Ele lembra que o Brasil perdeu a chance de estruturar um novo modelo de financiamento quando a PNAB (Política Nacional Aldir Blanc) sofreu grandes alterações pelo Ministério da Fazenda.


“A PNAB poderia ter sido um novo mecanismo capaz de competir com a Rouanet, pois levaria uma maior distribuição de recursos em estados e municípios. Mas com a alteração feita ano passado pelo ministro Fernando Haddad, restou apenas a Lei Rouanet, velha de guerra.”

Na avaliação dele, a consulta do Ministério da Cultura não tem condições de enfrentar esse cenário.

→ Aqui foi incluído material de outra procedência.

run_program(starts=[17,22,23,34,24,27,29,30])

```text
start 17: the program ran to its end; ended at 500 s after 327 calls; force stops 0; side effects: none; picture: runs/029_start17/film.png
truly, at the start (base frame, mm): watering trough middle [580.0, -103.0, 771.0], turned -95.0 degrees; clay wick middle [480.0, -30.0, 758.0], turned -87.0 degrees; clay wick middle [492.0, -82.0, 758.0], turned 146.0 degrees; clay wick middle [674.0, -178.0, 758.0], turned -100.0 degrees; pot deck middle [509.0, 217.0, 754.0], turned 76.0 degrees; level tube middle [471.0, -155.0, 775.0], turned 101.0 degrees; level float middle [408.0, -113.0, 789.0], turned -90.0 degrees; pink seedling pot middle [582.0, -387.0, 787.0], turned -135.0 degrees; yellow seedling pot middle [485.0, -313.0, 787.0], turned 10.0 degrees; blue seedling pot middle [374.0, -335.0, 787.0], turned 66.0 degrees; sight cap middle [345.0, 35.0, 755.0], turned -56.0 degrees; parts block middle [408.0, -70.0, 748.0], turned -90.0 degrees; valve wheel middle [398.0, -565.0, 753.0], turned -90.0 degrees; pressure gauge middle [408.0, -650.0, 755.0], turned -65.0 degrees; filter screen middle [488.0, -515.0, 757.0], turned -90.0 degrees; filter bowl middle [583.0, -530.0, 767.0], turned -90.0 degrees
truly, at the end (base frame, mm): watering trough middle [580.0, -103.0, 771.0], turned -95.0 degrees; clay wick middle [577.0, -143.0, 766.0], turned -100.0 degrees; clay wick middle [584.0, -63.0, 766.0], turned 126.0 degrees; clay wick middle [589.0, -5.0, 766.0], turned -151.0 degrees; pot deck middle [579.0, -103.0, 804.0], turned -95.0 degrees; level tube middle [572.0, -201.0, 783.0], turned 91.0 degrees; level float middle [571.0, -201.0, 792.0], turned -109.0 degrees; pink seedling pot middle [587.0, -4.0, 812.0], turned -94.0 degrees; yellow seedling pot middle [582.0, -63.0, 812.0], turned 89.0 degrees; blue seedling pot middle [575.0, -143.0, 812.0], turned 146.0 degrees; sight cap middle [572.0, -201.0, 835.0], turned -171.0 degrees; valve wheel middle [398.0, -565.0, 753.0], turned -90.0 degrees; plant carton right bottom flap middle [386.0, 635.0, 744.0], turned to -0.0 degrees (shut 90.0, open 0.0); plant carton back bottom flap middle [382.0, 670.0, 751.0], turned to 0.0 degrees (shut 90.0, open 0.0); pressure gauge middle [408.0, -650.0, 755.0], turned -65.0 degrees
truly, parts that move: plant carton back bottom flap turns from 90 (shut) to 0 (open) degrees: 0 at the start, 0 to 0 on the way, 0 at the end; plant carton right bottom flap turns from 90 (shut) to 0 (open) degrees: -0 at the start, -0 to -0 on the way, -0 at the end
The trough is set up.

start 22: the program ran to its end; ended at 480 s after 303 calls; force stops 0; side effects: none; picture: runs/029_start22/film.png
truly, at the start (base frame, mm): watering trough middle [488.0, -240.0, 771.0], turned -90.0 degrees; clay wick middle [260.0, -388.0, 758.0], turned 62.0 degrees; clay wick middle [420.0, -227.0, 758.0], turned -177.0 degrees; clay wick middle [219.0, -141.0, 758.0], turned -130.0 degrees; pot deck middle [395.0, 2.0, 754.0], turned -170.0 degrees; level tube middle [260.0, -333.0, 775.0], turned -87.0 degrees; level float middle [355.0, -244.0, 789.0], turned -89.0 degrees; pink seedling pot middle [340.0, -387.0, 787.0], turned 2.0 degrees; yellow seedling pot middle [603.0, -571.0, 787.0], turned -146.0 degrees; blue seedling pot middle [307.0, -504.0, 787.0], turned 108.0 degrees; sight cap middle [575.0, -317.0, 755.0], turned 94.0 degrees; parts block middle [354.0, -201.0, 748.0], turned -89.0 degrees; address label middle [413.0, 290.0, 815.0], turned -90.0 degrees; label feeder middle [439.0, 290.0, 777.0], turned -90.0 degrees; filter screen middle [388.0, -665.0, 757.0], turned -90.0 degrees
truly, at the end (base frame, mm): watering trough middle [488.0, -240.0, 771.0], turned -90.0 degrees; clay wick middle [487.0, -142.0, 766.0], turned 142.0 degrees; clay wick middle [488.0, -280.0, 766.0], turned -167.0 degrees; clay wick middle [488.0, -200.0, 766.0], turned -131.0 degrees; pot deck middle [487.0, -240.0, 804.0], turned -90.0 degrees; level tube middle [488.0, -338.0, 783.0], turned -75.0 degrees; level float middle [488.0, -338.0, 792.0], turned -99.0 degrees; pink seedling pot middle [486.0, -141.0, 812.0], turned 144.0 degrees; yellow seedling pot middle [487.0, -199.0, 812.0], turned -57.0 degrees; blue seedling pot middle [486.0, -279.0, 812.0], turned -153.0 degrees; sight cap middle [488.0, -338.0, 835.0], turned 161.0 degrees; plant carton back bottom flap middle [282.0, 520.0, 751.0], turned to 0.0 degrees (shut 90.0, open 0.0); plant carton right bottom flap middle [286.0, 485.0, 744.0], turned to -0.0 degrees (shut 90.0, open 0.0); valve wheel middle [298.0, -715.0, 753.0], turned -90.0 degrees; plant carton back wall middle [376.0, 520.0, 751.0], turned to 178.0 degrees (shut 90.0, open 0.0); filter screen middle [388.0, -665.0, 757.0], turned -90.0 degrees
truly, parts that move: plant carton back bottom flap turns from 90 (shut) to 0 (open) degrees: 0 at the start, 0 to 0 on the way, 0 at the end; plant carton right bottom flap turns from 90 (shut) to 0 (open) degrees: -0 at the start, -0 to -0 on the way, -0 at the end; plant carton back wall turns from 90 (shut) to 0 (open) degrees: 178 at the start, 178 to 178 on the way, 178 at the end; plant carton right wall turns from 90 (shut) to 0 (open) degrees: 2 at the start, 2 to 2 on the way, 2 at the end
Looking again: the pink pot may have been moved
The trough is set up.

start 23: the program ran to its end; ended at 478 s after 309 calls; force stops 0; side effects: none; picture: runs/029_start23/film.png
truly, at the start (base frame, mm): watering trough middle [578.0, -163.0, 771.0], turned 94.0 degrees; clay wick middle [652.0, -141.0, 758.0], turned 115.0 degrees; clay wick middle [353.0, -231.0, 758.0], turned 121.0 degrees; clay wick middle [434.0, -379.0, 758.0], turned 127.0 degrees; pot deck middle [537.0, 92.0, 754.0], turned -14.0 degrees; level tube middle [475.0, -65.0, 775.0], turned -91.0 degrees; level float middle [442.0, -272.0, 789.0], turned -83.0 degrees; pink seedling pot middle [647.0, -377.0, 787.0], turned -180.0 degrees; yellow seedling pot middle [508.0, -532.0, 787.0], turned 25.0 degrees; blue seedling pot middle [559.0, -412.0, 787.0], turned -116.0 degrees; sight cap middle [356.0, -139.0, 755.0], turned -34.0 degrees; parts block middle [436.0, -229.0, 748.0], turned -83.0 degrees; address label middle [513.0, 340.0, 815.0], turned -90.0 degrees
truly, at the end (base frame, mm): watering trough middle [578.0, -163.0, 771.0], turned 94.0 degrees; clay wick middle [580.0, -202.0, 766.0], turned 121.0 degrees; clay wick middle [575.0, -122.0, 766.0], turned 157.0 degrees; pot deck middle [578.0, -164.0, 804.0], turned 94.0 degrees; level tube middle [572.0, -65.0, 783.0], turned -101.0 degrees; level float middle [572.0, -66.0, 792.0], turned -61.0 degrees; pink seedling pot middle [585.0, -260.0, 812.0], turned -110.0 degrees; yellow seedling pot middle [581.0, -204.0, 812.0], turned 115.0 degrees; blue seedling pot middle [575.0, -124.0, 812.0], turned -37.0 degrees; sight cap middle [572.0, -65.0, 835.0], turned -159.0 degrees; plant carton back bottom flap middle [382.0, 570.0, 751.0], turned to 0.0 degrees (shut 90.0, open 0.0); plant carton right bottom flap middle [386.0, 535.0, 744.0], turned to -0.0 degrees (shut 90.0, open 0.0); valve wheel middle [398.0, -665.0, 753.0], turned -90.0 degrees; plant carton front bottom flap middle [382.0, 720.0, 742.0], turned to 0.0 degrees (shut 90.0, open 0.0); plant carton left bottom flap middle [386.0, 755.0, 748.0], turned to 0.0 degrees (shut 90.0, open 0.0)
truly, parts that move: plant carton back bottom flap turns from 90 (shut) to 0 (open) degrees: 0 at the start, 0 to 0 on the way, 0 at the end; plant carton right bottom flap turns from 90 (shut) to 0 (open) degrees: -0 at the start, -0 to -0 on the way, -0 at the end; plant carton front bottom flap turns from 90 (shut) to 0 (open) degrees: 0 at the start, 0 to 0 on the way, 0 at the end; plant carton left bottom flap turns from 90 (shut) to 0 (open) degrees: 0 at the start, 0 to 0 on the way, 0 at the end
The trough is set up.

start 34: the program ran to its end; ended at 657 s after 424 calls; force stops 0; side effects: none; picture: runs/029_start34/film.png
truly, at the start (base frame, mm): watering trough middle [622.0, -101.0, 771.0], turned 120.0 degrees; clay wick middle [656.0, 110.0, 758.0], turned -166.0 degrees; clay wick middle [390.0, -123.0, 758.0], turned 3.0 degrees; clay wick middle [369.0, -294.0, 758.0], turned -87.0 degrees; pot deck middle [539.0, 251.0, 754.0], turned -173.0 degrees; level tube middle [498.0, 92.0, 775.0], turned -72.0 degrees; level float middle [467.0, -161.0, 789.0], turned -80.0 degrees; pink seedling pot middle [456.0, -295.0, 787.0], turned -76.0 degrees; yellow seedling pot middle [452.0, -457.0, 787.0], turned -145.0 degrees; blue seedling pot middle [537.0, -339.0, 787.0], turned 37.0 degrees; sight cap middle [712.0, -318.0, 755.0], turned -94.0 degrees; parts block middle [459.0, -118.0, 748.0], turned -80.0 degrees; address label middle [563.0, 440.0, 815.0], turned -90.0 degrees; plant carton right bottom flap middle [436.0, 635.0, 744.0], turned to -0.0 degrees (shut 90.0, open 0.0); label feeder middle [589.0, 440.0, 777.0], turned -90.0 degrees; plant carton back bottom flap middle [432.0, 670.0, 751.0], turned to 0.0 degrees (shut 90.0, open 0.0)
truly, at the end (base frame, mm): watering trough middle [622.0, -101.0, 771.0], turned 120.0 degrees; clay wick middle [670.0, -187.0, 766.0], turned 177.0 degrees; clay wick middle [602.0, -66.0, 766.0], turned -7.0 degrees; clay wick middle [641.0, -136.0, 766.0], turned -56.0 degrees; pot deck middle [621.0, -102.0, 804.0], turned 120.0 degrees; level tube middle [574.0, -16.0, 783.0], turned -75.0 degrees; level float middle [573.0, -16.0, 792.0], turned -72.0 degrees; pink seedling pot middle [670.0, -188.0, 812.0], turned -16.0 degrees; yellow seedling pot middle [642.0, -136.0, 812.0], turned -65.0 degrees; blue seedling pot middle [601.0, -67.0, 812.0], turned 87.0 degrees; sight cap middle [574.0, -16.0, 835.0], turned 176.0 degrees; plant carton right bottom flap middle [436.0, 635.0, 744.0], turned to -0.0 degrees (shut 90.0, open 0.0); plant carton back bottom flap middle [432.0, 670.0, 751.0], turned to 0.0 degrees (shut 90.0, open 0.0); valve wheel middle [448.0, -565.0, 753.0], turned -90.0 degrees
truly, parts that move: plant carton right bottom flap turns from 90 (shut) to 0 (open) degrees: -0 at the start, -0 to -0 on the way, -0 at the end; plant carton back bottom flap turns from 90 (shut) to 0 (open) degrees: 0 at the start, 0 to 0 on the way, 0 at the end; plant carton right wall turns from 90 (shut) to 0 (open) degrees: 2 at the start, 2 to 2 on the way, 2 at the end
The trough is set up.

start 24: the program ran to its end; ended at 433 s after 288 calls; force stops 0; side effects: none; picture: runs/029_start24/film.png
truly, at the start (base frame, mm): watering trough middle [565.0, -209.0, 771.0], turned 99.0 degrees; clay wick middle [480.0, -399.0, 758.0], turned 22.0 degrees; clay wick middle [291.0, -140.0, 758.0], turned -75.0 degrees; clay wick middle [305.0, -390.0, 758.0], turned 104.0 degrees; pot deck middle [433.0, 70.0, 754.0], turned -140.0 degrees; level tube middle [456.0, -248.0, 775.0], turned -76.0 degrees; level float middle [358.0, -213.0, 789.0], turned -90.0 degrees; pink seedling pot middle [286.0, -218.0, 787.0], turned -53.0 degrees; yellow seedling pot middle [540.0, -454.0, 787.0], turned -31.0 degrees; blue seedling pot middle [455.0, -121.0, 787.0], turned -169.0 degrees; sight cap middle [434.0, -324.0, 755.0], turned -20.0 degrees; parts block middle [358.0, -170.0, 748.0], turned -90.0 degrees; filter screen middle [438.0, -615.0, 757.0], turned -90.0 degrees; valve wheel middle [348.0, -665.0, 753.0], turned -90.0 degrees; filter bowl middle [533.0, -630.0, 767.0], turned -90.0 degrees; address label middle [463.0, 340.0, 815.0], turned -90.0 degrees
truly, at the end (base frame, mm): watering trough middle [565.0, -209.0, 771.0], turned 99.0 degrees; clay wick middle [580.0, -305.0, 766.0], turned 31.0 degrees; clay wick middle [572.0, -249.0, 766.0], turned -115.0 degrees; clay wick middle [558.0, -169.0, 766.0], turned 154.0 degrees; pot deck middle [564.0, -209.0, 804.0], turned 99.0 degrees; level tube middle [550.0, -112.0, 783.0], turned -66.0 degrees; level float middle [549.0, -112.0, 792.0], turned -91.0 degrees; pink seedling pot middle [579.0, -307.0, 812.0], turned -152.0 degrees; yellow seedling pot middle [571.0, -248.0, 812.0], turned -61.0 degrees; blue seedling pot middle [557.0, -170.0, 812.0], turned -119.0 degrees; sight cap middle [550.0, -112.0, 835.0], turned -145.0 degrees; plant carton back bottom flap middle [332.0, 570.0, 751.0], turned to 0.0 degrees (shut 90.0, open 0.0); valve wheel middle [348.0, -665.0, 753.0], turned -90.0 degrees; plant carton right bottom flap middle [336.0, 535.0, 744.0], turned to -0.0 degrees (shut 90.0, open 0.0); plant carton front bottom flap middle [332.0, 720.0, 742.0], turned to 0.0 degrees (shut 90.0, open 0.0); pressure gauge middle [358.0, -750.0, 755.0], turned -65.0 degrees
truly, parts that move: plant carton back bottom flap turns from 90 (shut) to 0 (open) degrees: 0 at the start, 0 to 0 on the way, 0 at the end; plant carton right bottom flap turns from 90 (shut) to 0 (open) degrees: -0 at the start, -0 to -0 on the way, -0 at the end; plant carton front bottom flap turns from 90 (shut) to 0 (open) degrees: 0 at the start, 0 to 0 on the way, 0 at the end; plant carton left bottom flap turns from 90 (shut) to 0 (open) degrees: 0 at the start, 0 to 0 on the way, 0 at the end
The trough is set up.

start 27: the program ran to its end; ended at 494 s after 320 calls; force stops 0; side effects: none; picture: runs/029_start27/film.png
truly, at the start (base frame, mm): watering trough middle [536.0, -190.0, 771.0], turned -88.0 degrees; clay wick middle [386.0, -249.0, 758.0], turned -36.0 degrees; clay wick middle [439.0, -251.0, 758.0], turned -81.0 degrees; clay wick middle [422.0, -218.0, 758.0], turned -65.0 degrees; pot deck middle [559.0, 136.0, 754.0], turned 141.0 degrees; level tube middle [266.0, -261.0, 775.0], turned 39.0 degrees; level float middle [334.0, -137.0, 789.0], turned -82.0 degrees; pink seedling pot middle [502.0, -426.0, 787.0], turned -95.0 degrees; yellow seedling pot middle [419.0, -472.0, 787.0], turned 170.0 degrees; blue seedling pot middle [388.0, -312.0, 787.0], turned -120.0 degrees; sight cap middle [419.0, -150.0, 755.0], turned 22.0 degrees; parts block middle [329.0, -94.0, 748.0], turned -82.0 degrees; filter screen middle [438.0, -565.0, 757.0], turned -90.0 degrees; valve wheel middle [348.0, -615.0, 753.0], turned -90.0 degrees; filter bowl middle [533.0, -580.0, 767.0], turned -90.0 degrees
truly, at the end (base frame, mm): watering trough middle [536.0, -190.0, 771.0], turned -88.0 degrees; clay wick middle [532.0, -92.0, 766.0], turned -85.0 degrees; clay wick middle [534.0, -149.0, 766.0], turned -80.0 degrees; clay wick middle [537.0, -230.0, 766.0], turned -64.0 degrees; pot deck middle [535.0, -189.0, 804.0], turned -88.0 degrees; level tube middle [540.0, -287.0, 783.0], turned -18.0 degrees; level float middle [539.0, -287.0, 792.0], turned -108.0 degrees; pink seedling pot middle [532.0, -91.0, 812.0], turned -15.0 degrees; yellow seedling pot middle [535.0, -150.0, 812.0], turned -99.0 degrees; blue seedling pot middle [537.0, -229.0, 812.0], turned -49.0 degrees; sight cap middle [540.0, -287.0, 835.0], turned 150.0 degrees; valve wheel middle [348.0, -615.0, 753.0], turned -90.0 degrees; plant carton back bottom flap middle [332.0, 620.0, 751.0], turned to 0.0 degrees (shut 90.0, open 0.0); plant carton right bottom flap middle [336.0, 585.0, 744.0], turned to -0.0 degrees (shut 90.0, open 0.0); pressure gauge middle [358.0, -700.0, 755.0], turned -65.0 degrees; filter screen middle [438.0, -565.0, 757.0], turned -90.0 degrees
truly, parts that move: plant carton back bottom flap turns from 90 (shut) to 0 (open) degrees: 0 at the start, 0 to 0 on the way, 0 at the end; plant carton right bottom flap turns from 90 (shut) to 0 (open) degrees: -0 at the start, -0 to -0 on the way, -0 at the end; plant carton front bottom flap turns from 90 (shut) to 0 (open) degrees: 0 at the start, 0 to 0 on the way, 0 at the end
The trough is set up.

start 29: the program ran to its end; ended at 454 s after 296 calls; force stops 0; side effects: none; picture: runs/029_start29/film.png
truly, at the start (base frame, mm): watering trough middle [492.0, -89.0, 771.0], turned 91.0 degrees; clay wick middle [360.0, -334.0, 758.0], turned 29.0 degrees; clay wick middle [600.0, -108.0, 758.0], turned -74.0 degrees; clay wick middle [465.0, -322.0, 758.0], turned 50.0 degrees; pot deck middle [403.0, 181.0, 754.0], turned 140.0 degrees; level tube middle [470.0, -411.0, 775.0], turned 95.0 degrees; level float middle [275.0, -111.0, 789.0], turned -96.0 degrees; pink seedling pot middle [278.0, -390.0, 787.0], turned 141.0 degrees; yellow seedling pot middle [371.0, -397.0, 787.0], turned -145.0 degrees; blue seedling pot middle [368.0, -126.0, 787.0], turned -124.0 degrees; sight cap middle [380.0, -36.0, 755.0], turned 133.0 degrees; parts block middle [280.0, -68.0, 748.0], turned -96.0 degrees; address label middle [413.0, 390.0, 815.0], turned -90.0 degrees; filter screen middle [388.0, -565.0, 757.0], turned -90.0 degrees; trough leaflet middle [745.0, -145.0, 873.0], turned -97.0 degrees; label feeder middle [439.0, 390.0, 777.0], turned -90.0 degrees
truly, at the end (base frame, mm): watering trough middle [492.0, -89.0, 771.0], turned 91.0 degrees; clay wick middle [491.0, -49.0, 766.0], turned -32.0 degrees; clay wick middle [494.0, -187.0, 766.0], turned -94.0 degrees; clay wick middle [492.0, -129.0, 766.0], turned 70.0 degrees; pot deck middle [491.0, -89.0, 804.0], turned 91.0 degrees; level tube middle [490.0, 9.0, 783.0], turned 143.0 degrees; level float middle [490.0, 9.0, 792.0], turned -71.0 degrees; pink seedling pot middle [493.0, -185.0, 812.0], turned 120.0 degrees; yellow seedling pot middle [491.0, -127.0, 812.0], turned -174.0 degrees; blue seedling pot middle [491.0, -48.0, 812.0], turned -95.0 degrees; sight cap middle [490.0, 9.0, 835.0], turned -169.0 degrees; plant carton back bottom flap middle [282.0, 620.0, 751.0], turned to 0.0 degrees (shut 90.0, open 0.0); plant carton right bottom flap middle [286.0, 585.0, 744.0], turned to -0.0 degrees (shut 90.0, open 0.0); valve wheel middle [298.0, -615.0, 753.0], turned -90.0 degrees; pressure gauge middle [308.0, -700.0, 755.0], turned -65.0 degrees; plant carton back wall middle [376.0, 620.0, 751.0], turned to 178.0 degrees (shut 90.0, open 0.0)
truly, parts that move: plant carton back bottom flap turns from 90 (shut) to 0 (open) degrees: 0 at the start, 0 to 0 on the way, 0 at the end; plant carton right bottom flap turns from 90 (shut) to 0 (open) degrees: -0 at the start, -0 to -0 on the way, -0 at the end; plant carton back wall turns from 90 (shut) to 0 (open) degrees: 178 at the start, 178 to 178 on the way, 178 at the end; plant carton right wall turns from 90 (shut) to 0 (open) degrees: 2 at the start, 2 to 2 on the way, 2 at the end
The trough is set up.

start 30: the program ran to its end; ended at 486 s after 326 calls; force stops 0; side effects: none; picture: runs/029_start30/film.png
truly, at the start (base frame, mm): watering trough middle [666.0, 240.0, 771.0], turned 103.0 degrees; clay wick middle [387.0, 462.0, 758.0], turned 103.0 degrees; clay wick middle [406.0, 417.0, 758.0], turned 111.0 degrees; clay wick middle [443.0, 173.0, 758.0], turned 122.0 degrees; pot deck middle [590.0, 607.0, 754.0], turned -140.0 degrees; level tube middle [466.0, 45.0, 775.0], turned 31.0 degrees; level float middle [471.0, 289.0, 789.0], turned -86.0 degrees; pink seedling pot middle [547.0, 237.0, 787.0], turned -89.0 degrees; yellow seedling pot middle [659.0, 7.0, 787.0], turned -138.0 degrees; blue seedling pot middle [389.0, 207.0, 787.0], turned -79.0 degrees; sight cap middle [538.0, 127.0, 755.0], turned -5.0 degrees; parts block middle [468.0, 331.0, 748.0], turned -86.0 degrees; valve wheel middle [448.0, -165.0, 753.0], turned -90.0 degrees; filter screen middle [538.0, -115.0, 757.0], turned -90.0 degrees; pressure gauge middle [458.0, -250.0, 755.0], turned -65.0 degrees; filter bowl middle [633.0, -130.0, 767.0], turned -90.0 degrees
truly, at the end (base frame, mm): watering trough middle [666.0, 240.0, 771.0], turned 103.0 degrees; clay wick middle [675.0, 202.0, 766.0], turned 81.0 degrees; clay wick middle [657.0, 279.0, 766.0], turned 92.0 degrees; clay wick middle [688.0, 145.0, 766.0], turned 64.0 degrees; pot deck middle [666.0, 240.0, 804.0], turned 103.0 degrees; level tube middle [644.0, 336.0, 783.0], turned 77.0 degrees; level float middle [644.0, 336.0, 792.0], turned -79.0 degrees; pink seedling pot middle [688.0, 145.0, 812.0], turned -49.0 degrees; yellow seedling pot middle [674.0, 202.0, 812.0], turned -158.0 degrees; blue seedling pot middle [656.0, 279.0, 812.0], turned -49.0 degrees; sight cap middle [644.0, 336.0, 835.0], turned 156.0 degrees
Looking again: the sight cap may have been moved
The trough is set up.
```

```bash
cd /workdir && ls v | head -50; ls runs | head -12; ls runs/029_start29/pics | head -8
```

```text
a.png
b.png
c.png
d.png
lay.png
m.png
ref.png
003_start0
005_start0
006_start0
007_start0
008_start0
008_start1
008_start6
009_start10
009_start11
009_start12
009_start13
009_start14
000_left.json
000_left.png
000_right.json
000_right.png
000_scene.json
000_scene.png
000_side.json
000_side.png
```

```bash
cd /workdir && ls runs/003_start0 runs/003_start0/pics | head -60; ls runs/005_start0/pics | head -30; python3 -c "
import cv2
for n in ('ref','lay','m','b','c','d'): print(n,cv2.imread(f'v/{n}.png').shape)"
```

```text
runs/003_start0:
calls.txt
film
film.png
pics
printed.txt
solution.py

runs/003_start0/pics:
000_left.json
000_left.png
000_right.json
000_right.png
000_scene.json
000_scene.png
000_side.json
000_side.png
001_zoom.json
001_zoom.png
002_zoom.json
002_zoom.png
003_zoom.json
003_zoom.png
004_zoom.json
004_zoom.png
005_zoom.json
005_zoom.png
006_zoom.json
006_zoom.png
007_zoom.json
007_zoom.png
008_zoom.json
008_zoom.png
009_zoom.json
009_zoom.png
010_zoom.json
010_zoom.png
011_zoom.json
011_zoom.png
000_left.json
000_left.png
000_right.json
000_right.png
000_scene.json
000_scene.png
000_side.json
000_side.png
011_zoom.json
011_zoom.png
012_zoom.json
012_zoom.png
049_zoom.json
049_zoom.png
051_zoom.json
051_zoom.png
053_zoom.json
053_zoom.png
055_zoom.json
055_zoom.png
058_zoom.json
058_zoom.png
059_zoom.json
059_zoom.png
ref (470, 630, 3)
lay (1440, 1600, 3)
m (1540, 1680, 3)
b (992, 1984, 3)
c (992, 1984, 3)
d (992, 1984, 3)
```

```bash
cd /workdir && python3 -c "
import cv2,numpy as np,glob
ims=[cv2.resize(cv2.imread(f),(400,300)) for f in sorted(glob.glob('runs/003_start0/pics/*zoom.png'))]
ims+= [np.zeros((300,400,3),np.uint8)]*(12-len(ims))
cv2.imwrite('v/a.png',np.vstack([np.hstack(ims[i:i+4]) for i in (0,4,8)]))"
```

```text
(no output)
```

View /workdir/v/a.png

“São meros mecanismos normativos sem a menor relevância. Por interesse social, precisava fazer reformulação da lei, criar tetos estudados tecnicamente. Essa consulta pública é totalmente insuficiente e ineficaz”, comenta.

Gargalos estruturais

O assessor técnico Vando Rodrigues, que atua na área de políticas culturais, também avalia que a consulta pública é importante, mas insuficiente diante da complexidade da Rouanet.

“A consulta pública, embora seja um instrumento democrático e importante para captar percepções da sociedade civil, não é suficiente para sanar os problemas históricos dessa lei. Grande parte dos entraves da Rouanet decorre de aspectos que ultrapassam o poder normativo do Ministério da Cultura e exigem alterações que só podem ser realizadas por meio do Poder Legislativo.”

Entre os gargalos persistentes, ele aponta:

  • Desigualdade geográfica crônica;
  • Dependência do interesse de marca das empresas;
  • Dificuldade de captação para pequenos proponentes;
  • Complexidade técnica e burocrática;
  • Ausência de um fundo público complementar.

Segundo Vando, o eixo Sul-Sudeste continua recebendo a maior parte dos investimentos, e essas disparidades estruturais não podem ser corrigidas apenas com “ajustes regulatórios”.

Ele também destaca que a lei só será mais democrática se incorporar novos mecanismos de financiamento, territorialização de recursos e critérios explícitos de diversidade cultural.

“A cultura brasileira é vasta, plural e pulsante — a política pública precisa ser igualmente plural para alcançá-la”, finaliza.

Ministério da Cultura

No lançamento da consulta, o ministério afirmou que o objetivo é aprimorar a instrução normativa e atualizar os procedimentos de análise, execução e prestação de contas dos projetos culturais do Pronac (Programa Nacional de Apoio à Cultura).

A secretária em exercício, Teresa Cristina Rocha, declarou: “A consulta pública nos permitirá adequar o conjunto de normas do Pronac para que os procedimentos reflitam, de fato, a dinâmica da produção cultural nacional, com a garantia do rigoroso cumprimento dos controles previstos em lei.”

O ministério diz ainda que a revisão final da normativa será publicada em 2026, antes da abertura do Salic (Sistema de Apoio às Leis de Incentivo à Cultura) para envio de novos projetos.